Researchers have created and programmed robots the size of a single molecule that can move independently across a nano-scale track, an advancement that could someday lead to molecular robots that can fix cells or assemble nanotechnology products.
The project was led by Milan N. Stojanovic, faculty member in the division of experimental therapeutics at Columbia University, who partnered with Erik Winfree, associate professor of computer science at California Institute of Technology, Hao Yan, professor of chemistry and biochemistry at Arizona State University and an expert in DNA nanotechnology and others.
The word ‘robot’ makes most people think of solid machines that use computer circuitry to perform defined jobs, such as vacuuming a carpet or welding together automobiles.
In recent years, scientists have worked to create robots that could also reliably perform useful tasks, but at a molecular level. This is, needless to say, not a simple endeavour, and it involves reprogramming DNA molecules to perform in specific ways.

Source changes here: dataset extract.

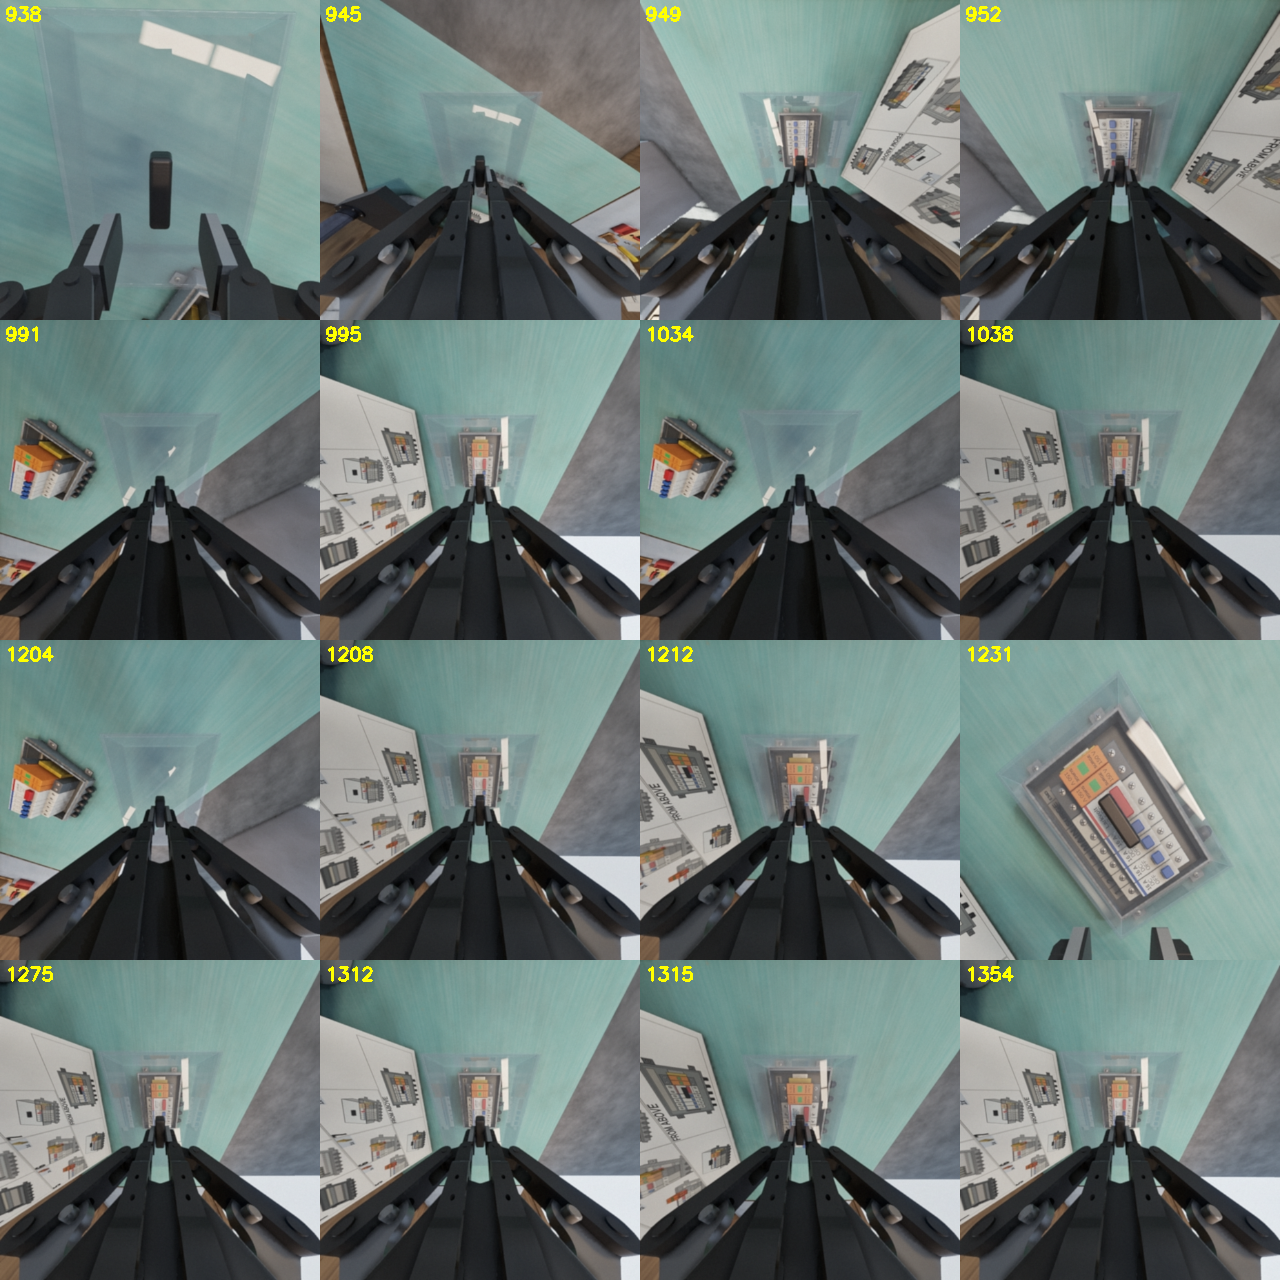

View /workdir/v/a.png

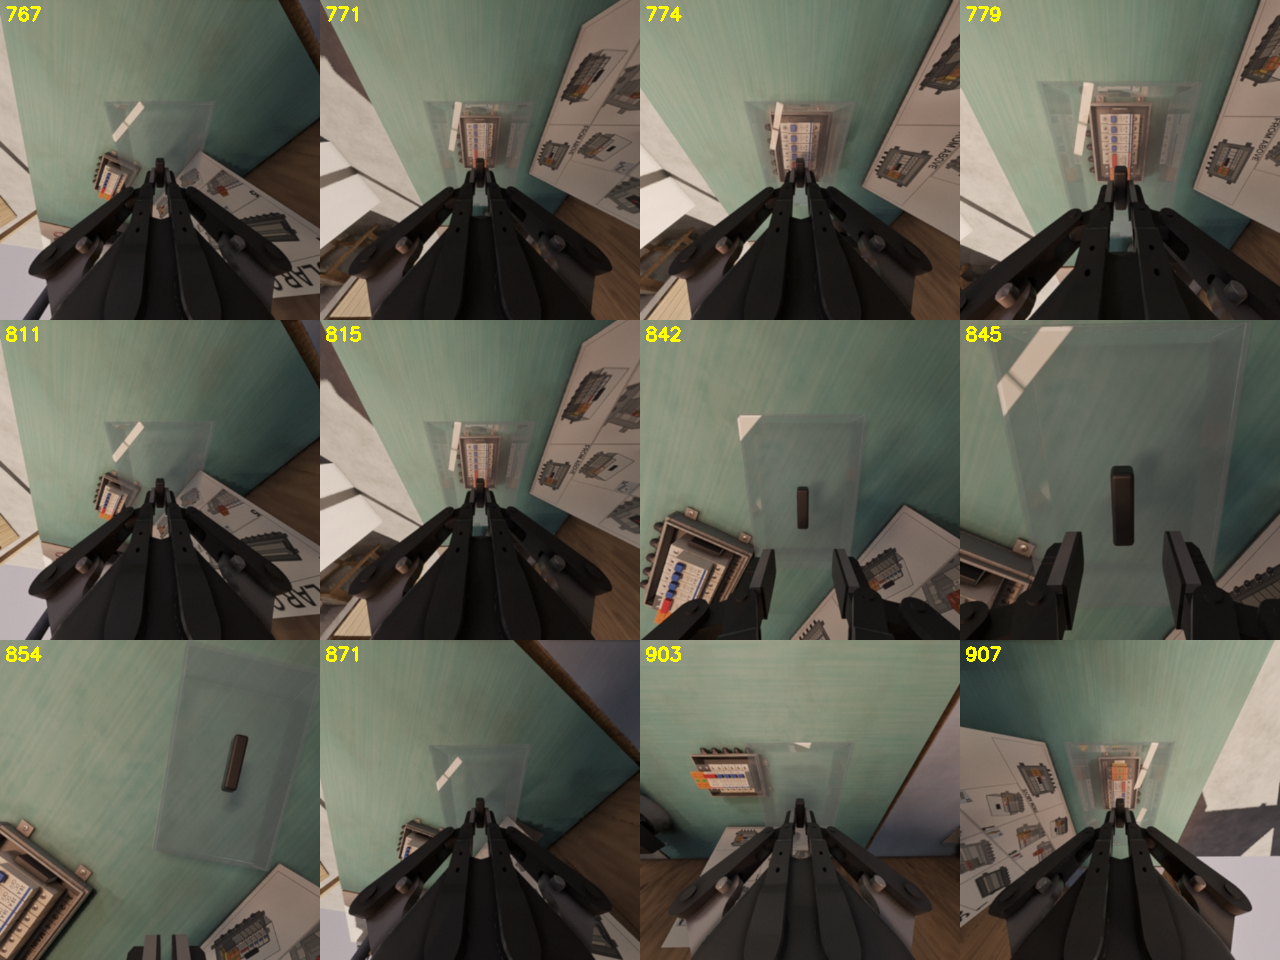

“Can you instruct a biomolecule to move and function in a certain way? Researchers at the interface of computer science, chemistry, biology and engineering are attempting to do just that,” says Mitra Basu, programme director at National Science Foundation (NSF) responsible for the agency’s support to this research.
Recent molecular robotics work has produced so-called DNA walkers, or strings of reprogrammed DNA with ‘legs’ that enabled them to briefly walk.
Now this research team has shown these molecular robotic spiders can in fact move autonomously through a specially-created, two-dimensional landscape.
The spiders acted in rudimentary robotic ways, showing they are capable of starting motion, walking for awhile, turning and stopping.
Besides being incredibly small, about four nanometres in diameter, the walkers also move slowly, covering 100 nanometres in times ranging 30 minutes to a full hour by taking approximately 100 steps.
A nanometre is a billionth of a metre.
This is a significant improvement over previous DNA walkers that were capable of only about three steps, said a Columbia University release.
While the field of molecular robotics is still emerging, it is possible that these tiny creations may someday have important medical applications.
“This work one day may lead to effective control of chronic diseases such as diabetes or cancer,” Basu says.
These findings were outlined in the Thursday edition of Nature.